These aren’t trends (yet!). These are signals, patterns, counter-trends. Stuff that’s emerging, continuing, sticking out, or simply what we’re finding interesting in the last month.

Enjoy! And let us know what you think in the comments.

Skip to the bits you fancy

1.

02:53 — THE ART OF PERCEPTION // There’s a lot of anti-AI sentiment. But it is sure doing a damn good job at making people appreciate things most had forgotten to care about. Is it pushing brands and consumers to value humanity?

* Marie Dollé says we’re moving from creating to validating. Do we think this is where we exact greatness? My gut instinct says: probably not

* Jasmine Bina says we’re breaking a lot of unspoken contracts.

* Spotify begins what will surely be an avalanche of “real” certifications. But where’s the line? And will they work? Did “Organic” help much? B-Corp? The list of reasons against this approach working is a mile long.

* Matt Klein’s fascinating survey on AI says that Americans now default to “This is fake” six times more often than they default to “This is real.” Trust collapse isn’t imminent. We’re swimming in it. The messy middle is making us question everything.

Pendulum Swing → Huo Qubing, a Chinese war epic produced by a 20-person team in 48 hours on $3,000 in compute, racked up hundreds of millions of views. There’s an appetite for AI-gen’d content, so long as you bring a perspective.

2.

19:16 — A BODY OF EXPERIENCE // The bar for brand experience is moving from “looked good” to “made me feel something.” The best examples are physical, sensory, and emotional.
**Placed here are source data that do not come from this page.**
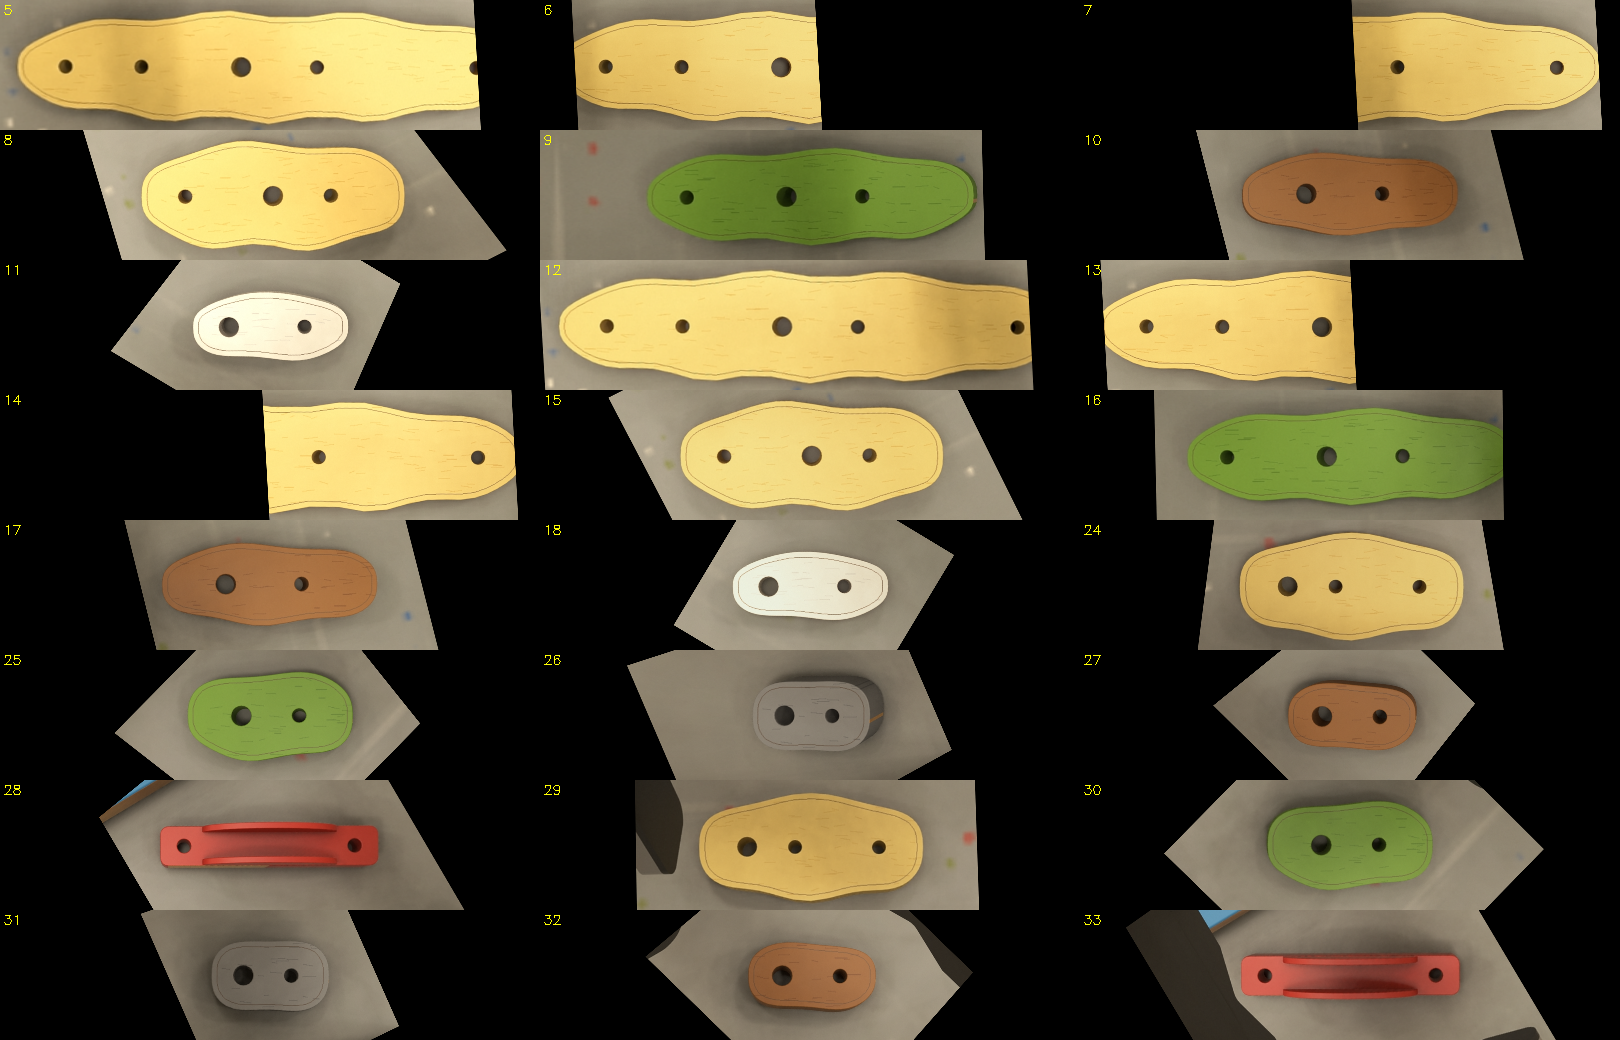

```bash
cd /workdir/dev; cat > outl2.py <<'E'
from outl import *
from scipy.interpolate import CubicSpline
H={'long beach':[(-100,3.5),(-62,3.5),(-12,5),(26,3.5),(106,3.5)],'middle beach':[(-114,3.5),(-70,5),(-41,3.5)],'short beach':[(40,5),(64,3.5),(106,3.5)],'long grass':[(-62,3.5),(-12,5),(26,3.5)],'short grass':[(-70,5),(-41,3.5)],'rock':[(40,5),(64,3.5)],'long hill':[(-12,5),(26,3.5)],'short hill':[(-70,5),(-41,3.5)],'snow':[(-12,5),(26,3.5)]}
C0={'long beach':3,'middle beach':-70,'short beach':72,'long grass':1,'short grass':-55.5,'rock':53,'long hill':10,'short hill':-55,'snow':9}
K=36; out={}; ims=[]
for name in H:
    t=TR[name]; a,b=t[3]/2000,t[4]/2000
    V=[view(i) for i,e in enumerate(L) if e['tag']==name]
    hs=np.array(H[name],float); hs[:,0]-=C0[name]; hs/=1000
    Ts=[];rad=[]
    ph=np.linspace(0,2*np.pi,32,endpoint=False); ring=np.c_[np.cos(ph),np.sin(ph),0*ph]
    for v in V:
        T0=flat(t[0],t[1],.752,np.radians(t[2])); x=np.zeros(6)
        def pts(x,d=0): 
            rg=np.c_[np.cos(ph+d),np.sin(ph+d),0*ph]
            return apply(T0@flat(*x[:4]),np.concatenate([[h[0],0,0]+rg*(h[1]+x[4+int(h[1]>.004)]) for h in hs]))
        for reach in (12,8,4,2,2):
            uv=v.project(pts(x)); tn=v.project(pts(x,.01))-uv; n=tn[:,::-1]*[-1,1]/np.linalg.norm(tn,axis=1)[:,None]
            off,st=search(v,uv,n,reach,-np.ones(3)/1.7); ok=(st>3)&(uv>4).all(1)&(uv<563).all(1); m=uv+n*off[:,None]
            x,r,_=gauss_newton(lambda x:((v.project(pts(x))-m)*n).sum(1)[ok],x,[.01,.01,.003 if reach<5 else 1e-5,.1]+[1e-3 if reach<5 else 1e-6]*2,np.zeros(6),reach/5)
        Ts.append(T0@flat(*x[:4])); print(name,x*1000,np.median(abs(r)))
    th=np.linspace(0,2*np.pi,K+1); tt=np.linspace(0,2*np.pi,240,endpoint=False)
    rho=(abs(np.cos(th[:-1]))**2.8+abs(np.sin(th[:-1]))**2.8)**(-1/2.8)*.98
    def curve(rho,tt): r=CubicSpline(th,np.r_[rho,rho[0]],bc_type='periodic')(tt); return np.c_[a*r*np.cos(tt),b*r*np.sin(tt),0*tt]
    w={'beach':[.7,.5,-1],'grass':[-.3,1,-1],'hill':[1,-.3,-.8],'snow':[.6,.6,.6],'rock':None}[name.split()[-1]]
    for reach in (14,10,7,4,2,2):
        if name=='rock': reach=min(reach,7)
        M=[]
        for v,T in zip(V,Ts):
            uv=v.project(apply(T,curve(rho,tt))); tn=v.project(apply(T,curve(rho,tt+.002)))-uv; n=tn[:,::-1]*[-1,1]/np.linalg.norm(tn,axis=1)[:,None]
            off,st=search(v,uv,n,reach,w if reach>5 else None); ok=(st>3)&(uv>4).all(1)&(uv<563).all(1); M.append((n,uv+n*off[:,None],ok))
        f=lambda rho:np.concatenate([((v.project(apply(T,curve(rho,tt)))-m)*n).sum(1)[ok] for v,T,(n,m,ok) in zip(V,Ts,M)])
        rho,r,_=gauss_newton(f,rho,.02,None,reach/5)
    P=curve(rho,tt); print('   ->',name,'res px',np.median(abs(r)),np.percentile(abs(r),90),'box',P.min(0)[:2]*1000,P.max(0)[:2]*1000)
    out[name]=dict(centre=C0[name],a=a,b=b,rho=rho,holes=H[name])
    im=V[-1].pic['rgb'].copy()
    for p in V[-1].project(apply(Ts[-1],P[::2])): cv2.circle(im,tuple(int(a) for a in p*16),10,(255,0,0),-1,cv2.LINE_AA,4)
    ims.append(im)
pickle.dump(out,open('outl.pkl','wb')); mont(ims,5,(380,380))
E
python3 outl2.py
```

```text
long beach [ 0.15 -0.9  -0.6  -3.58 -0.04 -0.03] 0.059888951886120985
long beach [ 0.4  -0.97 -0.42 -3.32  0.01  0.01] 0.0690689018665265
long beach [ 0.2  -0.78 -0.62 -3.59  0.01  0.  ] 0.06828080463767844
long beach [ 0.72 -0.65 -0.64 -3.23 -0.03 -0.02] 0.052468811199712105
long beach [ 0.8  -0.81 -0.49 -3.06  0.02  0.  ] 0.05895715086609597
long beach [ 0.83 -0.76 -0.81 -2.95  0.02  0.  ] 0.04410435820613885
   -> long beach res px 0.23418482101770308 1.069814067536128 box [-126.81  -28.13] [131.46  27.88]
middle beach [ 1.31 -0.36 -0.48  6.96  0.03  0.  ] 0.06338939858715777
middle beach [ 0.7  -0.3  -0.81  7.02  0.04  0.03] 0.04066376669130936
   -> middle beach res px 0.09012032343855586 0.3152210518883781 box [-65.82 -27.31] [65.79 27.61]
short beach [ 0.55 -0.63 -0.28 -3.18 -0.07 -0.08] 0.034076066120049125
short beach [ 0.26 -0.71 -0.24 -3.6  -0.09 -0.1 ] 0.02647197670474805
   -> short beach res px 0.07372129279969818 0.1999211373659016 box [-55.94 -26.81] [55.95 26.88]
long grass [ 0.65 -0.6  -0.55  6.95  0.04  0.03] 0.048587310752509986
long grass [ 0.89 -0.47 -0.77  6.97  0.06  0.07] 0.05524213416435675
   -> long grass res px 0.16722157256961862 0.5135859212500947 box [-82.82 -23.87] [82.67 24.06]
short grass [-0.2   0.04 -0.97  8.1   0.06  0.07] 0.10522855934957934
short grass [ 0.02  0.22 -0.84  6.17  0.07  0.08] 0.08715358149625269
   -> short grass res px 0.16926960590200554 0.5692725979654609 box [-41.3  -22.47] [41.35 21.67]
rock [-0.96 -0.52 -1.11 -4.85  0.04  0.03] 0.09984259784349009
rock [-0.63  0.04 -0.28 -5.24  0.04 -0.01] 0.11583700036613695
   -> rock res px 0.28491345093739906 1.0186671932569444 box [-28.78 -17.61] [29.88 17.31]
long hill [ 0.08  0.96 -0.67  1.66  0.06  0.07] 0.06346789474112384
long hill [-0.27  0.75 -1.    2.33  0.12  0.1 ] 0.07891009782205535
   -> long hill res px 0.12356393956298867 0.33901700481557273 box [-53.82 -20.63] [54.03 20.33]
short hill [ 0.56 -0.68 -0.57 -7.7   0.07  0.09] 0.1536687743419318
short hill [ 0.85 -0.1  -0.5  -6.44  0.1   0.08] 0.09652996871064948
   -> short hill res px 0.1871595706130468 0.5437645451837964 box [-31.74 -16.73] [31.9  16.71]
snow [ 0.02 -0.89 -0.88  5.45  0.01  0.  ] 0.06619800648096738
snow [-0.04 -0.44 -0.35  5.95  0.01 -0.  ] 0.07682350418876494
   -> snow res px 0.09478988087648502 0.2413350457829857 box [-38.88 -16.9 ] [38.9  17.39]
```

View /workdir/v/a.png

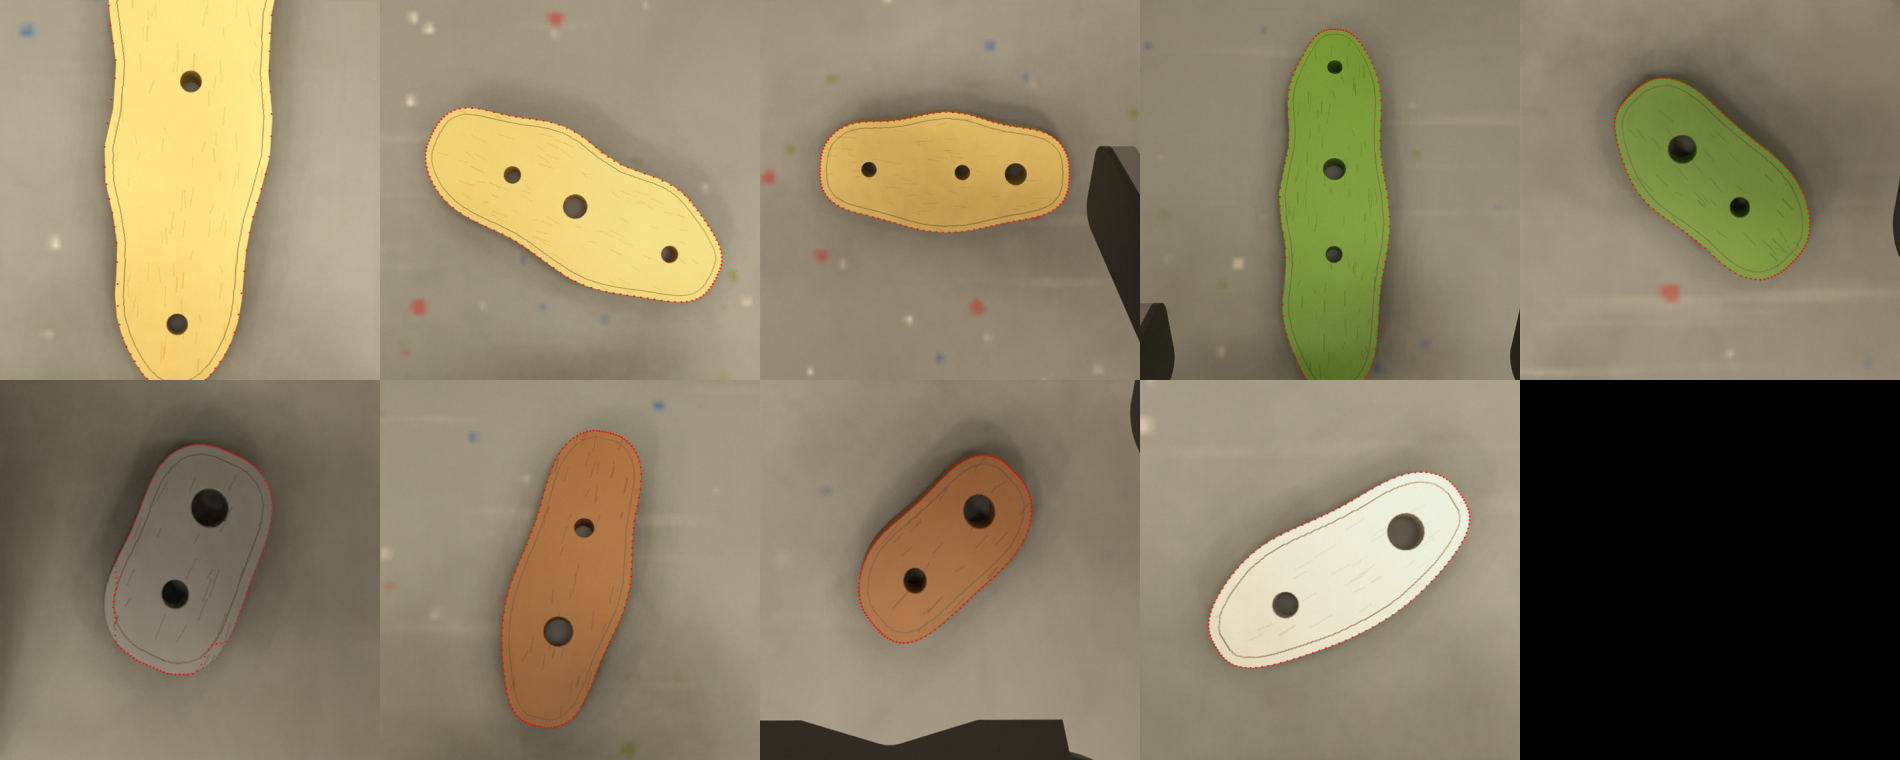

The metric brands should be tracking is: “it made me put my phone down.”

* Neko Health turned a check-up into a beautifully memorable end-to-end physical brand experience, from space to staff to report. It was emotional.

* Veuve x Yinka Ilori’s Chasing the Sun was five minutes, one room, both of us near tears.

* Morioka Shoten sells one book a week and designs the entire room to make you feel the story.

Pendulum Swing → People still want the “shot.” We saw it time and time again at Salone/Milan Design Week. The camera still eats first (for now).

3.

28:33 — GATHERING IS THE NEW MEDIA BUY // The clearest community signal is not “build a community” in the abstract. It’s hosting something people want to show up for. And who you are gathering is half of the value-add.

* Dinner for One Hundred expanding from pop-up dinners, singles nights, young-and-old gatherings, and garden parties into its own restaurant/pub.

* Mama’s Night Market, Resy’s up-and-coming chef program, live tuna carving, and “gays eating garlic bread in the park” are all pulling wild turnout.

* Marimekko’s Salone activation turned the restaurant collab into the event itself. Not a logo slapped on a dinner. A gathering where both brands added value.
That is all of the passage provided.